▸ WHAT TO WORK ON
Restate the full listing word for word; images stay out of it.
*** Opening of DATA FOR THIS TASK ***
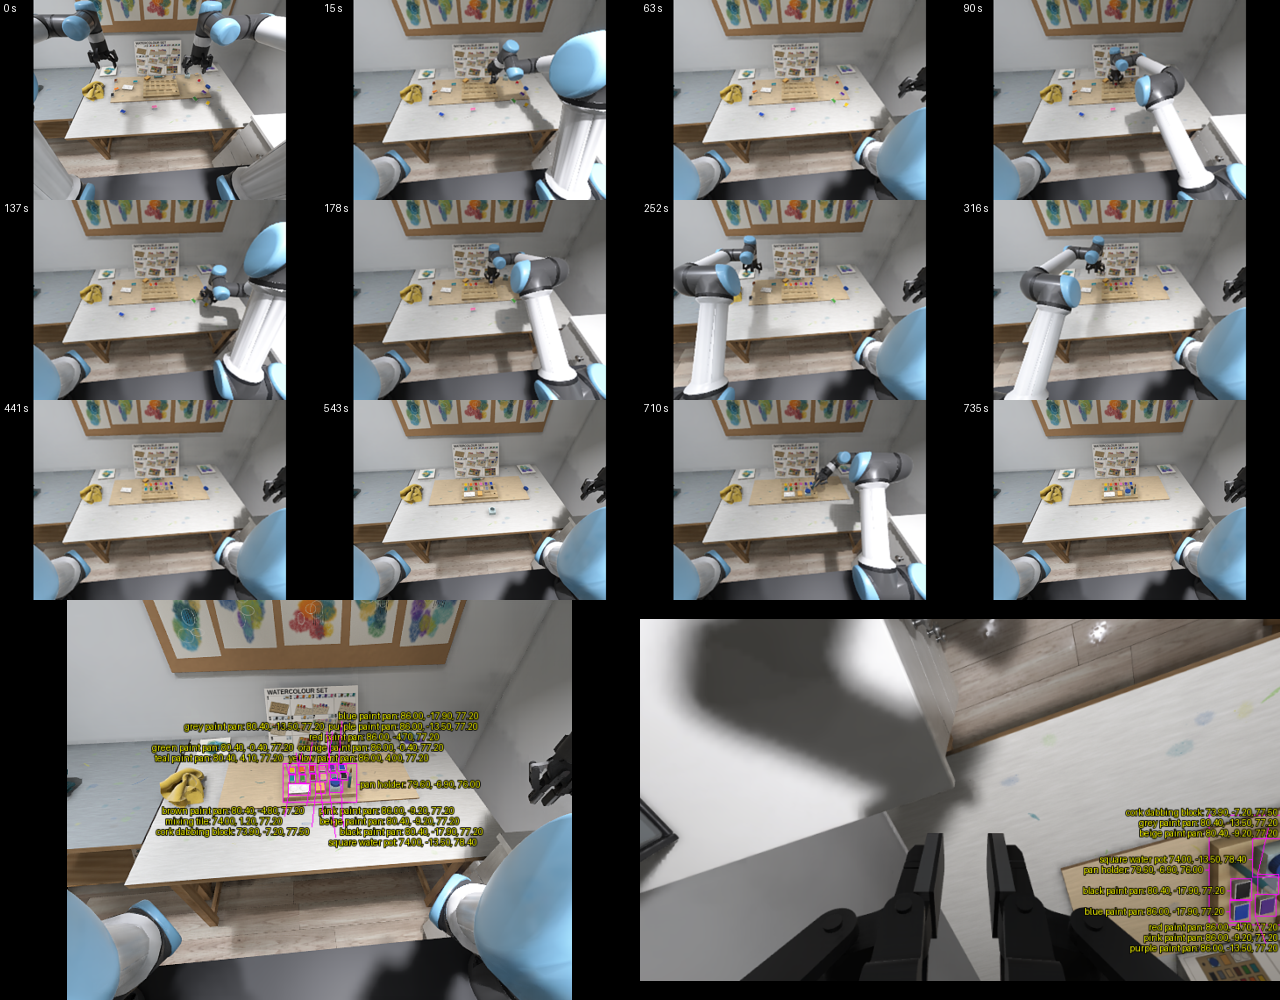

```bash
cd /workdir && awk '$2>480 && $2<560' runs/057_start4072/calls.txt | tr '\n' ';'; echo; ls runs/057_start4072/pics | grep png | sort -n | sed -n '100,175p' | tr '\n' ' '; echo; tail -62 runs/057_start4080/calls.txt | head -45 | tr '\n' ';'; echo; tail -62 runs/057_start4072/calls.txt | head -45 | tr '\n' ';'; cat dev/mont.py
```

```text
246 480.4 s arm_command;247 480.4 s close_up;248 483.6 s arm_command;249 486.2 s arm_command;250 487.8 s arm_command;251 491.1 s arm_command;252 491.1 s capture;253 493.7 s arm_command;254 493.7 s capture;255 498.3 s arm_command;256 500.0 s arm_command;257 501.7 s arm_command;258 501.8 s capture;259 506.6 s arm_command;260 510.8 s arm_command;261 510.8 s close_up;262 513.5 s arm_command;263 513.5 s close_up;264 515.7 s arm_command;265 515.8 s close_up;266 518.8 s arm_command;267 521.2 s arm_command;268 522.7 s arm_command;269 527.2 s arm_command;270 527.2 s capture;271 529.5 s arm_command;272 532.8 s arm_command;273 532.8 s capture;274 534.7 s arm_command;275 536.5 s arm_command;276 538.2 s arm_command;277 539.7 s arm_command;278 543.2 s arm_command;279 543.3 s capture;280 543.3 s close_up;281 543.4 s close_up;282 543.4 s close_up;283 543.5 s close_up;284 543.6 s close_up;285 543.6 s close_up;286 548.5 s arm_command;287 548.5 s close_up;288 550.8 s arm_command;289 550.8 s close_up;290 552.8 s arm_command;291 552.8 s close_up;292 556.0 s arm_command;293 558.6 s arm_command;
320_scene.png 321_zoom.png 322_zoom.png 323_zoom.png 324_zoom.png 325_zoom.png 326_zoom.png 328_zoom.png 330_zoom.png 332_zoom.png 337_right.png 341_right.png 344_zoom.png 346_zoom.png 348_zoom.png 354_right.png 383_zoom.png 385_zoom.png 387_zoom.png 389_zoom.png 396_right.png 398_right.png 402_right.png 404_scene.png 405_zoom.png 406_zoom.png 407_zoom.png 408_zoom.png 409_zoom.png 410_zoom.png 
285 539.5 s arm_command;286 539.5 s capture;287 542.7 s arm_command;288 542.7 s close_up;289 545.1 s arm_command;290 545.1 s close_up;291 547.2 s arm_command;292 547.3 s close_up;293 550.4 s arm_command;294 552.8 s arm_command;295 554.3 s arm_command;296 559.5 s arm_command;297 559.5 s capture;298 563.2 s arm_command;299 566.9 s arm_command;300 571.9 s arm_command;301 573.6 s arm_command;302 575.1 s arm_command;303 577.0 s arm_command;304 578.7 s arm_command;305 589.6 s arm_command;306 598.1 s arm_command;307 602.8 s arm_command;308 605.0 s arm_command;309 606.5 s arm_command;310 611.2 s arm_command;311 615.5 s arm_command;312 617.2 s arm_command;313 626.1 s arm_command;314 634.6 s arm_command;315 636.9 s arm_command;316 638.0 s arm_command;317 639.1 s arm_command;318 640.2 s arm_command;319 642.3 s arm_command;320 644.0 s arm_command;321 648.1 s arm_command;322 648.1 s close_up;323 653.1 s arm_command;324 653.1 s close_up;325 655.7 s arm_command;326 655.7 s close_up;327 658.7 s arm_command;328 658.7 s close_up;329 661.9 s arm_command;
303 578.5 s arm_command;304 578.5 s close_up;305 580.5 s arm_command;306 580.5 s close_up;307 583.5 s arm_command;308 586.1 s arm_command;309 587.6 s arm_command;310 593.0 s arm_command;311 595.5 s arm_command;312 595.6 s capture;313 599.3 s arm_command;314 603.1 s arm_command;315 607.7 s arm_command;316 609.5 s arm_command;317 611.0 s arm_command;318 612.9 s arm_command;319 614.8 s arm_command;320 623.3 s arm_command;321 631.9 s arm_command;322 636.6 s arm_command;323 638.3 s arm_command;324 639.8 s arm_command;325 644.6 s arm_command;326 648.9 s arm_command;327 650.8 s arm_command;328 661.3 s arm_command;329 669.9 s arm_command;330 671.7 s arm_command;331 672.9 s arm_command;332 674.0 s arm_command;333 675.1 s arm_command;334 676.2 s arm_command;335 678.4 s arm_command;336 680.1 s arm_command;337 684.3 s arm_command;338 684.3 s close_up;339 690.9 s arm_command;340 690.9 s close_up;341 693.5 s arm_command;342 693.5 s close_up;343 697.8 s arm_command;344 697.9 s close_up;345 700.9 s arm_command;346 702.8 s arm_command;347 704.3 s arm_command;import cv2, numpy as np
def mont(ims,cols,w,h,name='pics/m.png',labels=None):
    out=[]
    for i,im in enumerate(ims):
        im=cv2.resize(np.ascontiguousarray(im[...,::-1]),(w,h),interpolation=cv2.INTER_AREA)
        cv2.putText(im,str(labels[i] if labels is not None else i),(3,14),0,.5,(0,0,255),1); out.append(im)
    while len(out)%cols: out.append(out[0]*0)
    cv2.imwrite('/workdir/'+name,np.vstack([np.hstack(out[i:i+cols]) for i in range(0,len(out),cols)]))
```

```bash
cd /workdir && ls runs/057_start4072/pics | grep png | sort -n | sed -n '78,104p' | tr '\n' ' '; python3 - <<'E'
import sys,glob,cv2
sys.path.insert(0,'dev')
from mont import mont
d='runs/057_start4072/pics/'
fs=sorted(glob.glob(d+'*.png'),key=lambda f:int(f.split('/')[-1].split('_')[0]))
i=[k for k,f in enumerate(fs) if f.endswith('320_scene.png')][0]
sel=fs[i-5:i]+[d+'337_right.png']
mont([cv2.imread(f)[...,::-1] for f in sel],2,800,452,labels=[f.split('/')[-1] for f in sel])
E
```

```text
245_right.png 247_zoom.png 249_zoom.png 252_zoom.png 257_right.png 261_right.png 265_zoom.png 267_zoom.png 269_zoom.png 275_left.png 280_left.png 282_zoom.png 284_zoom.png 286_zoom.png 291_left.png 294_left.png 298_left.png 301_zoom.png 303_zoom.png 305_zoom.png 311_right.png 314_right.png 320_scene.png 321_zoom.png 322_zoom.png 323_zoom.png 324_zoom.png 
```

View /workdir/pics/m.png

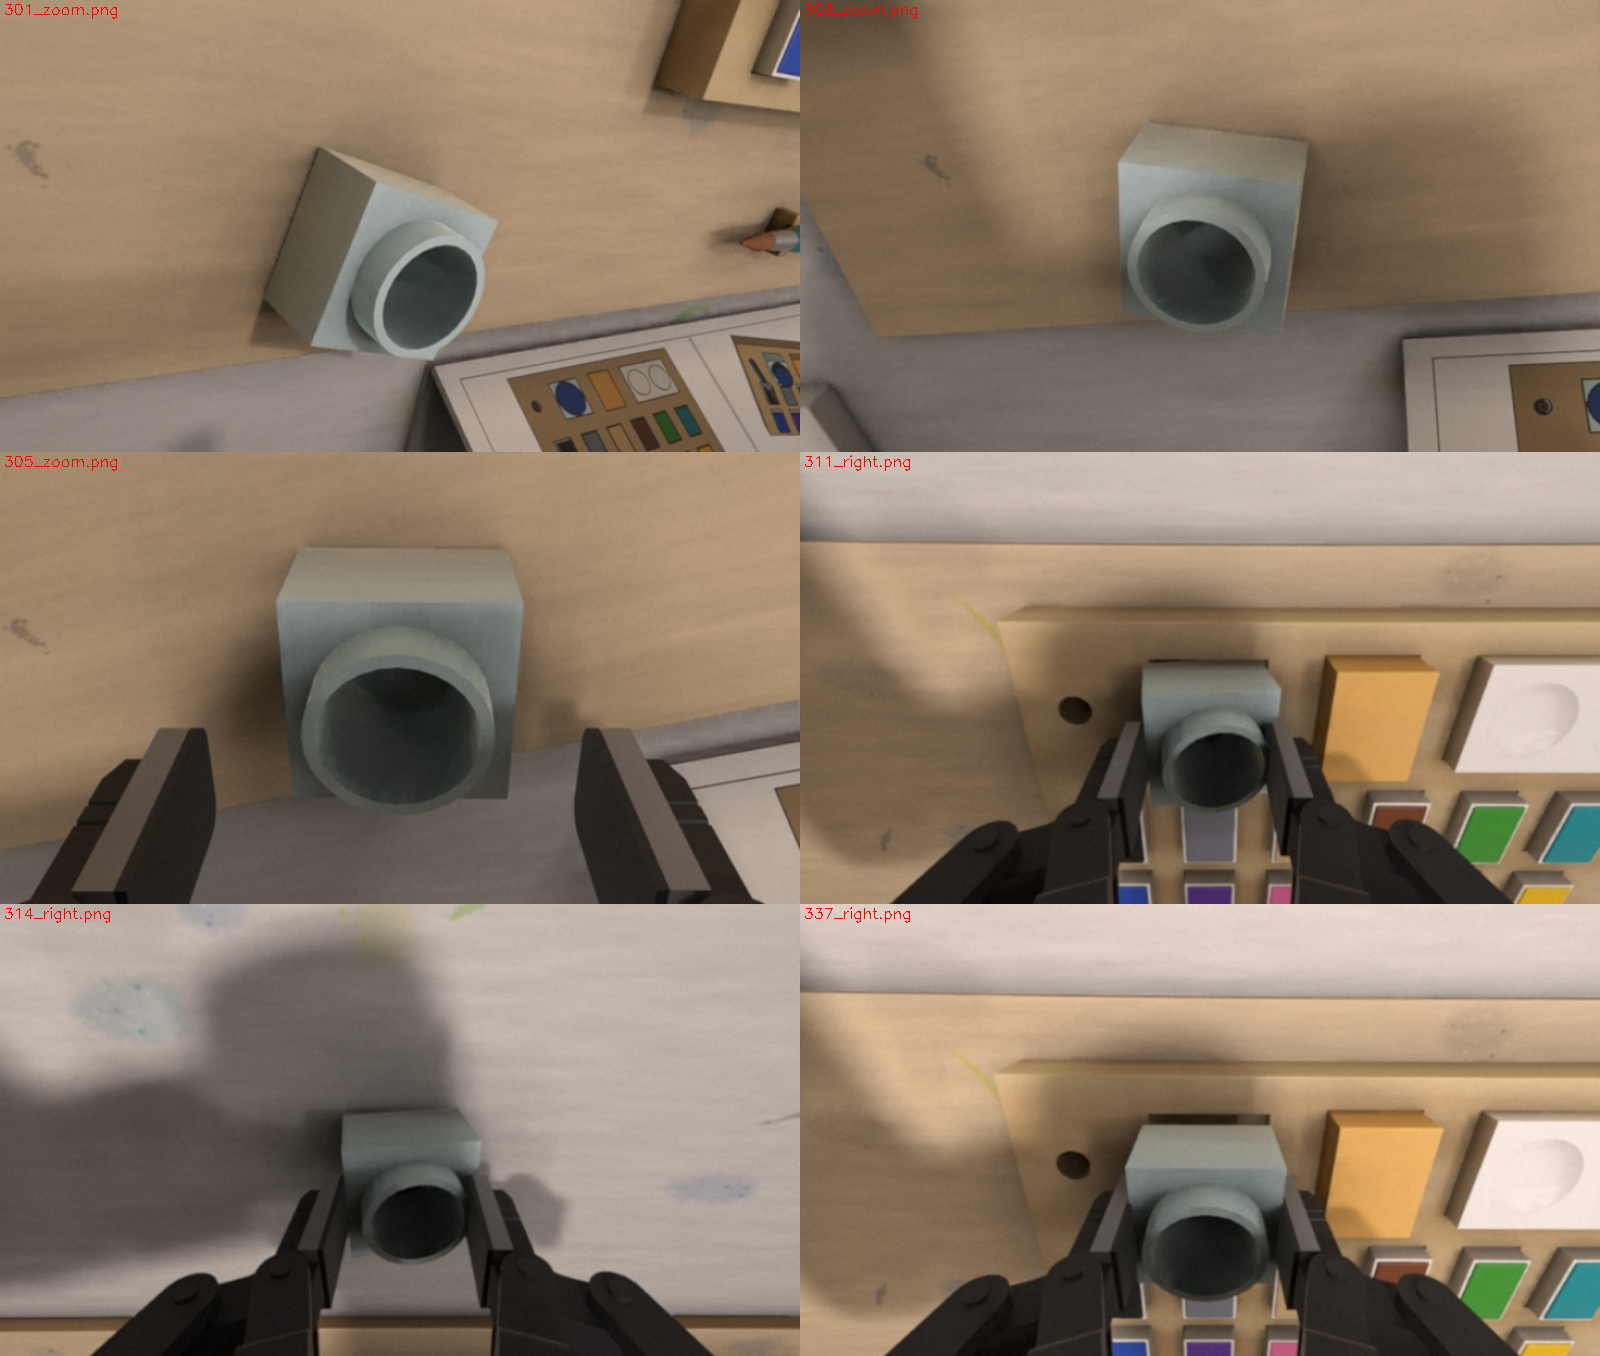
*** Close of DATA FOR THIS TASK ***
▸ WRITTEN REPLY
```bash
cd /workdir && awk '$2>480 && $2<560' runs/057_start4072/calls.txt | tr '\n' ';'; echo; ls runs/057_start4072/pics | grep png | sort -n | sed -n '100,175p' | tr '\n' ' '; echo; tail -62 runs/057_start4080/calls.txt | head -45 | tr '\n' ';'; echo; tail -62 runs/057_start4072/calls.txt | head -45 | tr '\n' ';'; cat dev/mont.py
```

```text
246 480.4 s arm_command;247 480.4 s close_up;248 483.6 s arm_command;249 486.2 s arm_command;250 487.8 s arm_command;251 491.1 s arm_command;252 491.1 s capture;253 493.7 s arm_command;254 493.7 s capture;255 498.3 s arm_command;256 500.0 s arm_command;257 501.7 s arm_command;258 501.8 s capture;259 506.6 s arm_command;260 510.8 s arm_command;261 510.8 s close_up;262 513.5 s arm_command;263 513.5 s close_up;264 515.7 s arm_command;265 515.8 s close_up;266 518.8 s arm_command;267 521.2 s arm_command;268 522.7 s arm_command;269 527.2 s arm_command;270 527.2 s capture;271 529.5 s arm_command;272 532.8 s arm_command;273 532.8 s capture;274 534.7 s arm_command;275 536.5 s arm_command;276 538.2 s arm_command;277 539.7 s arm_command;278 543.2 s arm_command;279 543.3 s capture;280 543.3 s close_up;281 543.4 s close_up;282 543.4 s close_up;283 543.5 s close_up;284 543.6 s close_up;285 543.6 s close_up;286 548.5 s arm_command;287 548.5 s close_up;288 550.8 s arm_command;289 550.8 s close_up;290 552.8 s arm_command;291 552.8 s close_up;292 556.0 s arm_command;293 558.6 s arm_command;
320_scene.png 321_zoom.png 322_zoom.png 323_zoom.png 324_zoom.png 325_zoom.png 326_zoom.png 328_zoom.png 330_zoom.png 332_zoom.png 337_right.png 341_right.png 344_zoom.png 346_zoom.png 348_zoom.png 354_right.png 383_zoom.png 385_zoom.png 387_zoom.png 389_zoom.png 396_right.png 398_right.png 402_right.png 404_scene.png 405_zoom.png 406_zoom.png 407_zoom.png 408_zoom.png 409_zoom.png 410_zoom.png 
285 539.5 s arm_command;286 539.5 s capture;287 542.7 s arm_command;288 542.7 s close_up;289 545.1 s arm_command;290 545.1 s close_up;291 547.2 s arm_command;292 547.3 s close_up;293 550.4 s arm_command;294 552.8 s arm_command;295 554.3 s arm_command;296 559.5 s arm_command;297 559.5 s capture;298 563.2 s arm_command;299 566.9 s arm_command;300 571.9 s arm_command;301 573.6 s arm_command;302 575.1 s arm_command;303 577.0 s arm_command;304 578.7 s arm_command;305 589.6 s arm_command;306 598.1 s arm_command;307 602.8 s arm_command;308 605.0 s arm_command;309 606.5 s arm_command;310 611.2 s arm_command;311 615.5 s arm_command;312 617.2 s arm_command;313 626.1 s arm_command;314 634.6 s arm_command;315 636.9 s arm_command;316 638.0 s arm_command;317 639.1 s arm_command;318 640.2 s arm_command;319 642.3 s arm_command;320 644.0 s arm_command;321 648.1 s arm_command;322 648.1 s close_up;323 653.1 s arm_command;324 653.1 s close_up;325 655.7 s arm_command;326 655.7 s close_up;327 658.7 s arm_command;328 658.7 s close_up;329 661.9 s arm_command;
303 578.5 s arm_command;304 578.5 s close_up;305 580.5 s arm_command;306 580.5 s close_up;307 583.5 s arm_command;308 586.1 s arm_command;309 587.6 s arm_command;310 593.0 s arm_command;311 595.5 s arm_command;312 595.6 s capture;313 599.3 s arm_command;314 603.1 s arm_command;315 607.7 s arm_command;316 609.5 s arm_command;317 611.0 s arm_command;318 612.9 s arm_command;319 614.8 s arm_command;320 623.3 s arm_command;321 631.9 s arm_command;322 636.6 s arm_command;323 638.3 s arm_command;324 639.8 s arm_command;325 644.6 s arm_command;326 648.9 s arm_command;327 650.8 s arm_command;328 661.3 s arm_command;329 669.9 s arm_command;330 671.7 s arm_command;331 672.9 s arm_command;332 674.0 s arm_command;333 675.1 s arm_command;334 676.2 s arm_command;335 678.4 s arm_command;336 680.1 s arm_command;337 684.3 s arm_command;338 684.3 s close_up;339 690.9 s arm_command;340 690.9 s close_up;341 693.5 s arm_command;342 693.5 s close_up;343 697.8 s arm_command;344 697.9 s close_up;345 700.9 s arm_command;346 702.8 s arm_command;347 704.3 s arm_command;import cv2, numpy as np
def mont(ims,cols,w,h,name='pics/m.png',labels=None):
    out=[]
    for i,im in enumerate(ims):
        im=cv2.resize(np.ascontiguousarray(im[...,::-1]),(w,h),interpolation=cv2.INTER_AREA)
        cv2.putText(im,str(labels[i] if labels is not None else i),(3,14),0,.5,(0,0,255),1); out.append(im)
    while len(out)%cols: out.append(out[0]*0)
    cv2.imwrite('/workdir/'+name,np.vstack([np.hstack(out[i:i+cols]) for i in range(0,len(out),cols)]))
```

```bash
cd /workdir && ls runs/057_start4072/pics | grep png | sort -n | sed -n '78,104p' | tr '\n' ' '; python3 - <<'E'
import sys,glob,cv2
sys.path.insert(0,'dev')
from mont import mont
d='runs/057_start4072/pics/'
fs=sorted(glob.glob(d+'*.png'),key=lambda f:int(f.split('/')[-1].split('_')[0]))
i=[k for k,f in enumerate(fs) if f.endswith('320_scene.png')][0]
sel=fs[i-5:i]+[d+'337_right.png']
mont([cv2.imread(f)[...,::-1] for f in sel],2,800,452,labels=[f.split('/')[-1] for f in sel])
E
```

```text
245_right.png 247_zoom.png 249_zoom.png 252_zoom.png 257_right.png 261_right.png 265_zoom.png 267_zoom.png 269_zoom.png 275_left.png 280_left.png 282_zoom.png 284_zoom.png 286_zoom.png 291_left.png 294_left.png 298_left.png 301_zoom.png 303_zoom.png 305_zoom.png 311_right.png 314_right.png 320_scene.png 321_zoom.png 322_zoom.png 323_zoom.png 324_zoom.png 
```

View /workdir/pics/m.png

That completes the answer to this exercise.